解説記事2022年06月20日 SCOPE 一括譲渡土地建物、固定資産税評価額でなく鑑定評価額で按分(2022年6月20日号・№935)

地裁、消費税更正処分等の大部分を取消し
一括譲渡土地建物、固定資産税評価額でなく鑑定評価額で按分


 それぞれの対価の額が合理的に区分されていない一括譲渡された土地、建物について、消費税の課税標準の計算上、その按分に用いられる価額が争われた事件で、東京地裁民事51部(岡田幸人裁判長)は令和4年6月7日、国の主張する固定資産税評価額比率による按分法ではなく、裁判所が行った鑑定評価額比率による按分法によるべきとして、原処分の大部分を取り消した。
 国にとっては、類似事案(令和2年9月1日東京地裁判決)に続き、固定資産税評価額による按分が否定されるという厳しい結果となり、鑑定評価が必要とされることによる実務負担への懸念も主張したものの、認められなかった。

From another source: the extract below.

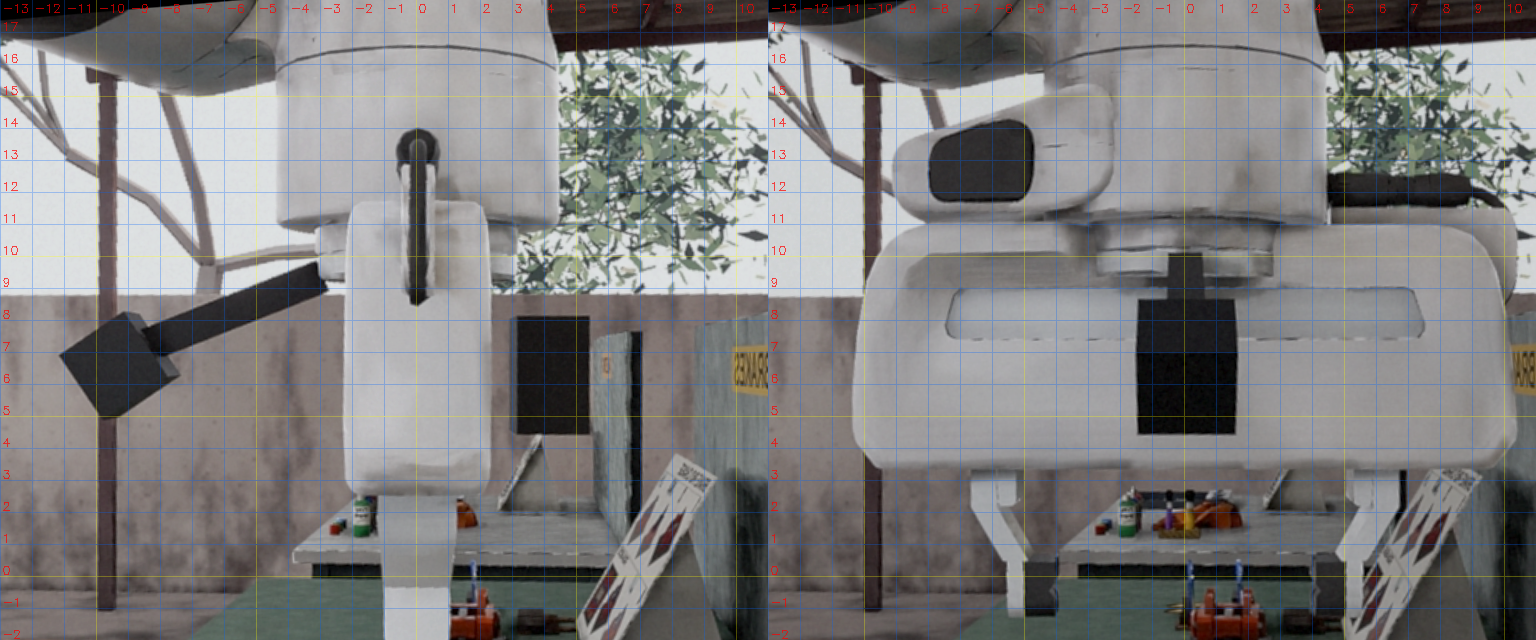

固定資産税評価額は、適正な時価を上回るものでないことの推認にとどまる

 本件は、土地建物が一括譲渡された場合における「課税資産の譲渡の対価の額と非課税資産の譲渡の対価の額とに合理的に区分されていないとき」(消令45③)に当たるものについて、その按分に用いられる価額(按分比率)が争われたもの。
 国は、固定資産税評価額比率による按分法によるべきと主張したが、東京地裁は、原告の鑑定の申出を採用して行った鑑定評価額によるべきとの判断を下した(本件土地と建物の固定資産税評価額比率55.51対44.49に対して、鑑定評価額比率は77.30対22.70)。
 その理由として東京地裁は、類似事案の令和2年9月1日東京地裁判決(本誌856号)と同様に、最高裁判決を引用して、以下の考えを示した。

 固定資産評価基準の定める評価方法が、適正な時価を算定する方法として一般的な合理性を有するものであるとしても、この評価方法に従って決定された価格は、特段の事情のない限り当該資産の客観的な交換価値としての適正な時価を上回るものではないことが推認されるにとどまるものというべきである(最高裁平成24年(行ヒ)第79号同25年7月12日第二小法廷判決)。また、地方税法が、固定資産税の課税標準に係る固定資産の評価の基準並びに評価の実施の方法及び手続を総務大臣の告示に係る評価基準に委ねている(388条1項)のは、固定資産税の賦課期日における土地課税台帳等の登録価格が同期日における当該資産の客観的な交換価値を上回らないようにすることのみならず、全国一律の統一的な評価基準による評価によって、各市町村全体の評価の均衡を図り、評価に関与する者の個人差に基づく評価の不均衡を解消することをも目的とするものであり、かかる目的の下に行われる評価は、適正な鑑定の評価の過程において考慮の対象とされるような当該資産の個別的な事情については、ある程度捨象されることも前提としているものということができる。

 その上で、「消費税の課税標準の額を計算するために、一括して譲渡された土地及び建物の対価の額を按分する方法として、固定資産評価額による価格比を用いることは、一般的には、その合理性を肯定し得ないものではないが、当該資産の個別事情を考慮した適正な鑑定が行われ、その結果、固定資産税評価額と異なる評価がされ、価額比においても実質的な差異が生じた場合には、もはや固定資産税評価額による価額比を用いて按分する合理性を肯定する根拠は失われ、適正な鑑定に基づく評価額による価額比を用いて按分するのがより合理的になるというべきである。」と判示した。
地裁、納税者の主張する按分計算も否定
 そして、国の「消費税法施行令45条3項が規定する『価額』について、土地の価額と建物の価額がそれぞれ適正な時価といえるだけでなく、課税標準を算定するに当たり合理的な比率となる価額の組み合わせとなるものでなければならない」との主張に対しては、「同項の文言から直ちに導くことはできず、明文にない要件を加重するものとして採用することは困難」とした。また、国は「事後的に行われた鑑定評価等によって一義的な時価に基づく価額比が判明したことを理由に当該処分が違法であると評価することは、納税者(事業者)及び課税庁に対し逐一鑑定評価等を実施して納税申告や更正処分等の内容の適否を検証する必要を迫るものになりかねない」などとも主張したが、その主張も斥けられた。
 一方、本件代金総額は消費税等相当額を含むものであったため、東京地裁は、納税者の主張する、本件建物鑑定評価額に消費税等相当額を加算しない場合の比率で按分する方法についても、「本件代金総額に含まれる消費税等相当額の一部が本件土地の譲渡の対価の額に上乗せされてしまうことになり、本来あるべき本件建物の譲渡の対価の額より過少となる。」として斥けている(参照)。